In a world far away from burning kingdoms and ancient runes, the air was filled not with the scent of smoke, but with the low hum of a desktop fan and the lingering aroma of instant noodles.
A young man sat hunched over his desk, his eyes bloodshot from hours of staring at a monitor. He had been following this web novel for three years, and tonight, the long journey finally reached its end. On his screen, the final chapter of The Fall of World was reaching its grim, inevitable conclusion.
Inside the digital world of the novel, the protagonist, Kaelen, was kneeling on a desolate, ash-choked battlefield. Around him lay the broken, lifeless bodies of his comrades and friends. The horizon was blotted out by millions of monsters—a terrifying hierarchy ranging from F-rank beasts to the legendary EX-rank entities that had systematically dismantled human civilization.
Kaelen clutched his shattered sword, his voice a broken whisper that seemed to vibrate through the reader's speakers. "If I were strong enough... if I had just been stronger... I could have stopped the destruction of this world."
Just then space tears open like wet parchment.
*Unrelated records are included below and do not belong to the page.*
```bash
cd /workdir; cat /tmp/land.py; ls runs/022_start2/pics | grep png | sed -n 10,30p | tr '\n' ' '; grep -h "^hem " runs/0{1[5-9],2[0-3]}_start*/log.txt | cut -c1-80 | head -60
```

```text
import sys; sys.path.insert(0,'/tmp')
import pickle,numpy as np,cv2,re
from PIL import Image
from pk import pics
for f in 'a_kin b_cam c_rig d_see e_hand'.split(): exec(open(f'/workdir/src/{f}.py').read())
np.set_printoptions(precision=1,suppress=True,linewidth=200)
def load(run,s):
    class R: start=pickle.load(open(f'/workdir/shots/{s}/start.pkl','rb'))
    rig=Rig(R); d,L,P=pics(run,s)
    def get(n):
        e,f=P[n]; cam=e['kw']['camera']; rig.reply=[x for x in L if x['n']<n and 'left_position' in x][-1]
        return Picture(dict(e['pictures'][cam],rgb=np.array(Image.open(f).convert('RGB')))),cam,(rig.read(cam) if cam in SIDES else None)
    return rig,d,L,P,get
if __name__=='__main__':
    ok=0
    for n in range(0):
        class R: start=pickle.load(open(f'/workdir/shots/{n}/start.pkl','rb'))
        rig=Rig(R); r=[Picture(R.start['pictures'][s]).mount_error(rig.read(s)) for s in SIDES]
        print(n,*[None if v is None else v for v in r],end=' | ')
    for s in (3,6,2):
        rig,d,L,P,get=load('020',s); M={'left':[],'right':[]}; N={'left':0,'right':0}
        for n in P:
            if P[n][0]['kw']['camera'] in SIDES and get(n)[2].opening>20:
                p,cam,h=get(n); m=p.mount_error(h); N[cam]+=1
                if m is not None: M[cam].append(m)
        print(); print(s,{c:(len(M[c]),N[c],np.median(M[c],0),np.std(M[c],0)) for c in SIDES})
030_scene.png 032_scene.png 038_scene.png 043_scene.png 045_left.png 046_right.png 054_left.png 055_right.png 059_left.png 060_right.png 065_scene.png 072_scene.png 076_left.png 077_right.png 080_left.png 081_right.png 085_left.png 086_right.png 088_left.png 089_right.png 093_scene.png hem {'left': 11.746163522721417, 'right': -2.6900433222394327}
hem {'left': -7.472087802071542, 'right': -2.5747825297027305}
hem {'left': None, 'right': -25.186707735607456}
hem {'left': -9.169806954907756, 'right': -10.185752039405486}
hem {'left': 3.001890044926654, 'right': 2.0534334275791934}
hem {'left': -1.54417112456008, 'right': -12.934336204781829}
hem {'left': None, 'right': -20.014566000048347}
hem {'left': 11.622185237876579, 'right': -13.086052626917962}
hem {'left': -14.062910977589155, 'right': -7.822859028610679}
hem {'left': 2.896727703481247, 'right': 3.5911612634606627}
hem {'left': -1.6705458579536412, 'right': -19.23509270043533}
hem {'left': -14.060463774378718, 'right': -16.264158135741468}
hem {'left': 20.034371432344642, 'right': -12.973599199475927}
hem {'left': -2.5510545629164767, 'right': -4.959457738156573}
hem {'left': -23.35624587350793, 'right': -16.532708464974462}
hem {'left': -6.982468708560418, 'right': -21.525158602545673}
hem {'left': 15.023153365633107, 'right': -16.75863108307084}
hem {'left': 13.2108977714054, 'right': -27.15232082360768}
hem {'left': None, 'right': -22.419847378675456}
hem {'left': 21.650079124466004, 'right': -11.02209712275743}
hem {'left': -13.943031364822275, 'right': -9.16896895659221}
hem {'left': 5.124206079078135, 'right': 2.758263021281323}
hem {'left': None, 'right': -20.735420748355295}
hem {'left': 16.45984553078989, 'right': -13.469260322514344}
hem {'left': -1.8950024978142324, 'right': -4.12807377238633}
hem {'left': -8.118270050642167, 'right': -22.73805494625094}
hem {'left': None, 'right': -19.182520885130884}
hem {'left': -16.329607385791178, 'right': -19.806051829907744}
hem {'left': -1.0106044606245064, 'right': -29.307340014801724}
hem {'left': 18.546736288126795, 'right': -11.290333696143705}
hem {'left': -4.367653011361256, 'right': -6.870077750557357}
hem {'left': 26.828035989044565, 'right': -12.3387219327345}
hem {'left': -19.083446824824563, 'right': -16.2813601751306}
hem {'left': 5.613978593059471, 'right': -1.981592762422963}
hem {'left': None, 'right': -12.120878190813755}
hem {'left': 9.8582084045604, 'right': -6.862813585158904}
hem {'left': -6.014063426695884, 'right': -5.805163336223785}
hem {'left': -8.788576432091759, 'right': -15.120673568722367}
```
A humanoid monster stepped out of the darkness, its presence so cold it seemed to freeze the very words on the page. The creature looked at the mountain of human and monster corpses with casual disdain and muttered, "They did not find the artifact on this world. Yet they died so pathetically by the hand of a mere human."
With a casual flick of its wrist, the monster reached out. Before Kaelen could even blink, and asked the sentence ended with his death. Beheaded. The monster turned and vanished back into a portal, leaving a dead world behind.
The young man reading the screen let out a long, heavy sigh and leaned back in his creaking chair. "In the end, even the protagonist died," he muttered, rubbing his tired eyes. "Three years of reading for a depressing ending like that? What a waste."
Frustrated and looking for some kind of closure, he flicked his mouse to the very last section of the site: the Epilogue. He expected a list of survivors or perhaps a final tribute to the fallen world.
Instead, the screen flickered with a static pop.
There, in the center of the stark white page, lay a single name: Aether Valencrest.
The reader frowned, leaning closer to the monitor. "That name... Aether Valencrest. It wasn't even important in the story. Just a side character who died in the first chapter to show how high the stakes were."
As he stared at the name, a sudden, searing warmth blossomed in the center of his chest.
"What—?"
He gasped, clutching his shirt. A faint, rhythmic pulse of light began to throb against his skin. With trembling fingers, he pulled his collar aside.
Runes.
Ancient, unfamiliar symbols were etching themselves across his chest, glowing softly at first, like dying embers. But then they began to move. They crawled across his skin like living light, moving through his veins and carving their geometry into his very marrow.
"W-What is happening to me?!"
The glow intensified, turning from a soft amber to a violent, blinding gold. His heartbeat grew louder in his ears—a thundering drum that drowned out the hum of his computer. Faster. Stronger.
The room around him began to distort. The walls stretched and warped like a reflection in moving water. The air itself trembled with a low, vibrational hum that rattled the windows. On his desk, the pages of his notebooks and the dust on his keyboard flew upward, caught in an invisible, swirling storm.
The name on the page—Aether Valencrest—suddenly burned with a light so fierce it began to melt the pixels around it.
"Is this… because of that name…?!"
The runes spread further, spiraling down his arms and climbing his neck, his entire body now radiating an otherworldly brilliance. He tried to move, to stand up, to run—but his body wouldn't respond. He was a passenger in his own skin.
Then—the light consumed him.
Completely.
In a silent explosion of white, the young man vanished. As if he had never existed, the apartment fell still. The fan continued to spin, the half-eaten noodles grew cold, and the monitor flickered once before turning pitch black.
Only the faint echo of a heartbeat remained in the empty room.